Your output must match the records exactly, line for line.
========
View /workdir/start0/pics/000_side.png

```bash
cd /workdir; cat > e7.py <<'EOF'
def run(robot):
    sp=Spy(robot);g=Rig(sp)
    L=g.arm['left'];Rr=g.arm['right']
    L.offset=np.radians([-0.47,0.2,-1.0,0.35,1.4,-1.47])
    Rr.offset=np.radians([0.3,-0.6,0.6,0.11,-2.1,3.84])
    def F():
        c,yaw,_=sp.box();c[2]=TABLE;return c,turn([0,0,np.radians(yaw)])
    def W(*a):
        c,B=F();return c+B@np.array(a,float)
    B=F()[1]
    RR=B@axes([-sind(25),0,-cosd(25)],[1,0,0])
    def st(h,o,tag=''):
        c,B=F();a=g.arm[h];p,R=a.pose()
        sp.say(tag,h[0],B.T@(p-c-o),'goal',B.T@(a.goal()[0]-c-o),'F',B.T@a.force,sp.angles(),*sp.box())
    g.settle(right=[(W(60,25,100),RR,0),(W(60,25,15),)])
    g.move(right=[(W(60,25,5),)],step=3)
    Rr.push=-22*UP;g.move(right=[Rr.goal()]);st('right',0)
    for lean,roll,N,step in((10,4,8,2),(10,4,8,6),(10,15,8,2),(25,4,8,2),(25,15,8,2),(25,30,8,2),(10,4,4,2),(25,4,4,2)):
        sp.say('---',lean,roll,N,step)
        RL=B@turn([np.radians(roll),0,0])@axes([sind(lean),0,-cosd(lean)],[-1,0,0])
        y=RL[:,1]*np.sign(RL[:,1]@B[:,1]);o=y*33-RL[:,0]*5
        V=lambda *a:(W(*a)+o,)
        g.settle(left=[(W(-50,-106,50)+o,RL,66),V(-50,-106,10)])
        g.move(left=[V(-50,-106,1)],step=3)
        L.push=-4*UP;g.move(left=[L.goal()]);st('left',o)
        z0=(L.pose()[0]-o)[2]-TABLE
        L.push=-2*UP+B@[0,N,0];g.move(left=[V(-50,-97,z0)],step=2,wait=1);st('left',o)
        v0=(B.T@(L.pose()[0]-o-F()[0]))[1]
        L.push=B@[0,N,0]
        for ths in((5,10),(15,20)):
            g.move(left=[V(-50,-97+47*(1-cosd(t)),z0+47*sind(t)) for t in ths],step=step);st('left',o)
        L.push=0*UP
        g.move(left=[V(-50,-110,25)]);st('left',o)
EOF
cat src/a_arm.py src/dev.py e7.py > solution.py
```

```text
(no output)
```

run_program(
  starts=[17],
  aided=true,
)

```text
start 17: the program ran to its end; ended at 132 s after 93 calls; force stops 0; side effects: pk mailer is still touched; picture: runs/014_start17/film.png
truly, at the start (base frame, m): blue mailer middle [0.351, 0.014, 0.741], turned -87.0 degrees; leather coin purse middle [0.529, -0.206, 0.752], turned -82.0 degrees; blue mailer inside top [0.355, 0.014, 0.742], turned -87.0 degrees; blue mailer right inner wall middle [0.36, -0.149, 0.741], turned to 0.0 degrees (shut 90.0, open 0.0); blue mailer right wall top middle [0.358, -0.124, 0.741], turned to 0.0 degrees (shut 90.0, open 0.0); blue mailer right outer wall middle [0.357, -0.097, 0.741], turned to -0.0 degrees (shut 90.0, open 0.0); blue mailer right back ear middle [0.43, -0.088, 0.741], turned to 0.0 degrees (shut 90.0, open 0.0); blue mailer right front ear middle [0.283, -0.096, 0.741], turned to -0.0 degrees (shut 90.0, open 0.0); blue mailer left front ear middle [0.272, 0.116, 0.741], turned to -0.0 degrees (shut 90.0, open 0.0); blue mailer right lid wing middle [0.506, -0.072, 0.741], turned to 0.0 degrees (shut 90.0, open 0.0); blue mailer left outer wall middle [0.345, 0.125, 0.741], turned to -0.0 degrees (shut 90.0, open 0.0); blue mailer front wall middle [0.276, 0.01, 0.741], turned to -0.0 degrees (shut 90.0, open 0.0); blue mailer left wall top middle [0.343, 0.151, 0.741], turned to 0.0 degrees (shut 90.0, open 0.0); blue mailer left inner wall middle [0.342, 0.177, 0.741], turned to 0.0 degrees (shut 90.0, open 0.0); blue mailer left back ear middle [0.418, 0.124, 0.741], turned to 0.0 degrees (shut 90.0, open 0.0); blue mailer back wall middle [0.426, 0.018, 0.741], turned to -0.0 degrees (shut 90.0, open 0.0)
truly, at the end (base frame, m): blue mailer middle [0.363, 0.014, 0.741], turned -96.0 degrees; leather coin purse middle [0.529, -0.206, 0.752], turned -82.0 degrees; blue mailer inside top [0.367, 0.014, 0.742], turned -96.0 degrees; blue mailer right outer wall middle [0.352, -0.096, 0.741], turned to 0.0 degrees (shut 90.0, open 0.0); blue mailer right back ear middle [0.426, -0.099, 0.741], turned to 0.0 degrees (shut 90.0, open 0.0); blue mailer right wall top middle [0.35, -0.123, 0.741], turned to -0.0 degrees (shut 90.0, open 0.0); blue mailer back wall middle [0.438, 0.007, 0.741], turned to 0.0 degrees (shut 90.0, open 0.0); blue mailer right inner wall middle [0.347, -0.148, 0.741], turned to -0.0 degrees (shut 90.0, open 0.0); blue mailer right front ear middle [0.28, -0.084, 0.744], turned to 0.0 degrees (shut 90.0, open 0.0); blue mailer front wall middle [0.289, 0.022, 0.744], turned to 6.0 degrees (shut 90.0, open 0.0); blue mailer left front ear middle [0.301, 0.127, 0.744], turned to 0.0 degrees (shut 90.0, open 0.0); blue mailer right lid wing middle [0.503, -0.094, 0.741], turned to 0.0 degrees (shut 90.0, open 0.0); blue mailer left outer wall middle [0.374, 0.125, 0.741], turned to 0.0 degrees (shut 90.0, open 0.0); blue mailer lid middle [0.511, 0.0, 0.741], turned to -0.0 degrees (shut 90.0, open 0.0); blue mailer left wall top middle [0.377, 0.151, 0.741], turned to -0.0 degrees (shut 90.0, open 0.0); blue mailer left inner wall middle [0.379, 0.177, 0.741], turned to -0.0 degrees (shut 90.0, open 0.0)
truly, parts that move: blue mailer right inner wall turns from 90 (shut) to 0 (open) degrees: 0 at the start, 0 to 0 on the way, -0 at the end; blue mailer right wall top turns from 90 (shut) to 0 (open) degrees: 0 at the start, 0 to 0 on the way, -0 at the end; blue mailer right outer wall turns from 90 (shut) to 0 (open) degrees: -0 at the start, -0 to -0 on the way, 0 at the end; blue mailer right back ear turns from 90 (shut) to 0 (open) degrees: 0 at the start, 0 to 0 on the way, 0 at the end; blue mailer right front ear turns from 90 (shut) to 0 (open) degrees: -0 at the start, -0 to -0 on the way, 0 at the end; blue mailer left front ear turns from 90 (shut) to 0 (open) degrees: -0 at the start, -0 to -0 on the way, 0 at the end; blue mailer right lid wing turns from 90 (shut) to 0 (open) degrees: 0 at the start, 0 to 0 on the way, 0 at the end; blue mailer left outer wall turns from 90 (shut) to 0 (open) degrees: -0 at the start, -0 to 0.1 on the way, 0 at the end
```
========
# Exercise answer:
View /workdir/start0/pics/000_side.png

```bash
cd /workdir; cat > e7.py <<'EOF'
def run(robot):
    sp=Spy(robot);g=Rig(sp)
    L=g.arm['left'];Rr=g.arm['right']
    L.offset=np.radians([-0.47,0.2,-1.0,0.35,1.4,-1.47])
    Rr.offset=np.radians([0.3,-0.6,0.6,0.11,-2.1,3.84])
    def F():
        c,yaw,_=sp.box();c[2]=TABLE;return c,turn([0,0,np.radians(yaw)])
    def W(*a):
        c,B=F();return c+B@np.array(a,float)
    B=F()[1]
    RR=B@axes([-sind(25),0,-cosd(25)],[1,0,0])
    def st(h,o,tag=''):
        c,B=F();a=g.arm[h];p,R=a.pose()
        sp.say(tag,h[0],B.T@(p-c-o),'goal',B.T@(a.goal()[0]-c-o),'F',B.T@a.force,sp.angles(),*sp.box())
    g.settle(right=[(W(60,25,100),RR,0),(W(60,25,15),)])
    g.move(right=[(W(60,25,5),)],step=3)
    Rr.push=-22*UP;g.move(right=[Rr.goal()]);st('right',0)
    for lean,roll,N,step in((10,4,8,2),(10,4,8,6),(10,15,8,2),(25,4,8,2),(25,15,8,2),(25,30,8,2),(10,4,4,2),(25,4,4,2)):
        sp.say('---',lean,roll,N,step)
        RL=B@turn([np.radians(roll),0,0])@axes([sind(lean),0,-cosd(lean)],[-1,0,0])
        y=RL[:,1]*np.sign(RL[:,1]@B[:,1]);o=y*33-RL[:,0]*5
        V=lambda *a:(W(*a)+o,)
        g.settle(left=[(W(-50,-106,50)+o,RL,66),V(-50,-106,10)])
        g.move(left=[V(-50,-106,1)],step=3)
        L.push=-4*UP;g.move(left=[L.goal()]);st('left',o)
        z0=(L.pose()[0]-o)[2]-TABLE
        L.push=-2*UP+B@[0,N,0];g.move(left=[V(-50,-97,z0)],step=2,wait=1);st('left',o)
        v0=(B.T@(L.pose()[0]-o-F()[0]))[1]
        L.push=B@[0,N,0]
        for ths in((5,10),(15,20)):
            g.move(left=[V(-50,-97+47*(1-cosd(t)),z0+47*sind(t)) for t in ths],step=step);st('left',o)
        L.push=0*UP
        g.move(left=[V(-50,-110,25)]);st('left',o)
EOF
cat src/a_arm.py src/dev.py e7.py > solution.py
```

```text
(no output)
```

run_program(
  starts=[17],
  aided=true,
)

```text
start 17: the program ran to its end; ended at 132 s after 93 calls; force stops 0; side effects: pk mailer is still touched; picture: runs/014_start17/film.png
truly, at the start (base frame, m): blue mailer middle [0.351, 0.014, 0.741], turned -87.0 degrees; leather coin purse middle [0.529, -0.206, 0.752], turned -82.0 degrees; blue mailer inside top [0.355, 0.014, 0.742], turned -87.0 degrees; blue mailer right inner wall middle [0.36, -0.149, 0.741], turned to 0.0 degrees (shut 90.0, open 0.0); blue mailer right wall top middle [0.358, -0.124, 0.741], turned to 0.0 degrees (shut 90.0, open 0.0); blue mailer right outer wall middle [0.357, -0.097, 0.741], turned to -0.0 degrees (shut 90.0, open 0.0); blue mailer right back ear middle [0.43, -0.088, 0.741], turned to 0.0 degrees (shut 90.0, open 0.0); blue mailer right front ear middle [0.283, -0.096, 0.741], turned to -0.0 degrees (shut 90.0, open 0.0); blue mailer left front ear middle [0.272, 0.116, 0.741], turned to -0.0 degrees (shut 90.0, open 0.0); blue mailer right lid wing middle [0.506, -0.072, 0.741], turned to 0.0 degrees (shut 90.0, open 0.0); blue mailer left outer wall middle [0.345, 0.125, 0.741], turned to -0.0 degrees (shut 90.0, open 0.0); blue mailer front wall middle [0.276, 0.01, 0.741], turned to -0.0 degrees (shut 90.0, open 0.0); blue mailer left wall top middle [0.343, 0.151, 0.741], turned to 0.0 degrees (shut 90.0, open 0.0); blue mailer left inner wall middle [0.342, 0.177, 0.741], turned to 0.0 degrees (shut 90.0, open 0.0); blue mailer left back ear middle [0.418, 0.124, 0.741], turned to 0.0 degrees (shut 90.0, open 0.0); blue mailer back wall middle [0.426, 0.018, 0.741], turned to -0.0 degrees (shut 90.0, open 0.0)
truly, at the end (base frame, m): blue mailer middle [0.363, 0.014, 0.741], turned -96.0 degrees; leather coin purse middle [0.529, -0.206, 0.752], turned -82.0 degrees; blue mailer inside top [0.367, 0.014, 0.742], turned -96.0 degrees; blue mailer right outer wall middle [0.352, -0.096, 0.741], turned to 0.0 degrees (shut 90.0, open 0.0); blue mailer right back ear middle [0.426, -0.099, 0.741], turned to 0.0 degrees (shut 90.0, open 0.0); blue mailer right wall top middle [0.35, -0.123, 0.741], turned to -0.0 degrees (shut 90.0, open 0.0); blue mailer back wall middle [0.438, 0.007, 0.741], turned to 0.0 degrees (shut 90.0, open 0.0); blue mailer right inner wall middle [0.347, -0.148, 0.741], turned to -0.0 degrees (shut 90.0, open 0.0); blue mailer right front ear middle [0.28, -0.084, 0.744], turned to 0.0 degrees (shut 90.0, open 0.0); blue mailer front wall middle [0.289, 0.022, 0.744], turned to 6.0 degrees (shut 90.0, open 0.0); blue mailer left front ear middle [0.301, 0.127, 0.744], turned to 0.0 degrees (shut 90.0, open 0.0); blue mailer right lid wing middle [0.503, -0.094, 0.741], turned to 0.0 degrees (shut 90.0, open 0.0); blue mailer left outer wall middle [0.374, 0.125, 0.741], turned to 0.0 degrees (shut 90.0, open 0.0); blue mailer lid middle [0.511, 0.0, 0.741], turned to -0.0 degrees (shut 90.0, open 0.0); blue mailer left wall top middle [0.377, 0.151, 0.741], turned to -0.0 degrees (shut 90.0, open 0.0); blue mailer left inner wall middle [0.379, 0.177, 0.741], turned to -0.0 degrees (shut 90.0, open 0.0)
truly, parts that move: blue mailer right inner wall turns from 90 (shut) to 0 (open) degrees: 0 at the start, 0 to 0 on the way, -0 at the end; blue mailer right wall top turns from 90 (shut) to 0 (open) degrees: 0 at the start, 0 to 0 on the way, -0 at the end; blue mailer right outer wall turns from 90 (shut) to 0 (open) degrees: -0 at the start, -0 to -0 on the way, 0 at the end; blue mailer right back ear turns from 90 (shut) to 0 (open) degrees: 0 at the start, 0 to 0 on the way, 0 at the end; blue mailer right front ear turns from 90 (shut) to 0 (open) degrees: -0 at the start, -0 to -0 on the way, 0 at the end; blue mailer left front ear turns from 90 (shut) to 0 (open) degrees: -0 at the start, -0 to -0 on the way, 0 at the end; blue mailer right lid wing turns from 90 (shut) to 0 (open) degrees: 0 at the start, 0 to 0 on the way, 0 at the end; blue mailer left outer wall turns from 90 (shut) to 0 (open) degrees: -0 at the start, -0 to 0.1 on the way, 0 at the end
```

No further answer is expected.